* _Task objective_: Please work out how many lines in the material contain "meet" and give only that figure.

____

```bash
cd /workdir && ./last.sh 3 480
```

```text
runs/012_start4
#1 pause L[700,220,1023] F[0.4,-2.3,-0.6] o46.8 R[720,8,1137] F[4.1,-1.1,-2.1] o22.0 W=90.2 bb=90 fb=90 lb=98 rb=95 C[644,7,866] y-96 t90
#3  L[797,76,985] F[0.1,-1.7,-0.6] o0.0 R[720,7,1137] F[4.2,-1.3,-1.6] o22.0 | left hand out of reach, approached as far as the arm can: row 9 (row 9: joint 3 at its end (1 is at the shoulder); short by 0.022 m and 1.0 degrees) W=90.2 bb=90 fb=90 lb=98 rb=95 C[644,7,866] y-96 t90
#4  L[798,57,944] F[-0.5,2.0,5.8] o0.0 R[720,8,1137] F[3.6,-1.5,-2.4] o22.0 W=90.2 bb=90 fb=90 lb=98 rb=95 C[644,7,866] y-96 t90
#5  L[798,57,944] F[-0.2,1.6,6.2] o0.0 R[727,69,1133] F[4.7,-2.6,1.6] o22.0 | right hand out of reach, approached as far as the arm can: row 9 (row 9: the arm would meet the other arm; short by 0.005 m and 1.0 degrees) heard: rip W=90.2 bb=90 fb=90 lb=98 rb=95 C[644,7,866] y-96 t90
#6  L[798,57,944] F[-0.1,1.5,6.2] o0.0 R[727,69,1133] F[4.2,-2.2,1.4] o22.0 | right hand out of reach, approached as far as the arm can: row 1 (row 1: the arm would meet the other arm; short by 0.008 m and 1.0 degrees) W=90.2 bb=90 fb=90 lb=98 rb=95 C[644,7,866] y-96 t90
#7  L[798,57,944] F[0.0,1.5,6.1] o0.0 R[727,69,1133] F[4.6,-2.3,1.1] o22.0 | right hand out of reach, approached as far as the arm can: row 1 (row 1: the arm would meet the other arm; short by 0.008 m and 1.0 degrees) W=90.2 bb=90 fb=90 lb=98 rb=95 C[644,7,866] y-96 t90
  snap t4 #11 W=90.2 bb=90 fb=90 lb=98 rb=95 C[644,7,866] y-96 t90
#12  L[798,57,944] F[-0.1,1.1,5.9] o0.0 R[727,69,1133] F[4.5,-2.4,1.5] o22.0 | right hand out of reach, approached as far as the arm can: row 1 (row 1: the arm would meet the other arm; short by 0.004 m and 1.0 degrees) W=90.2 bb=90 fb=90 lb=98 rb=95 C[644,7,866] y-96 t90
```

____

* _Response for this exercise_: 4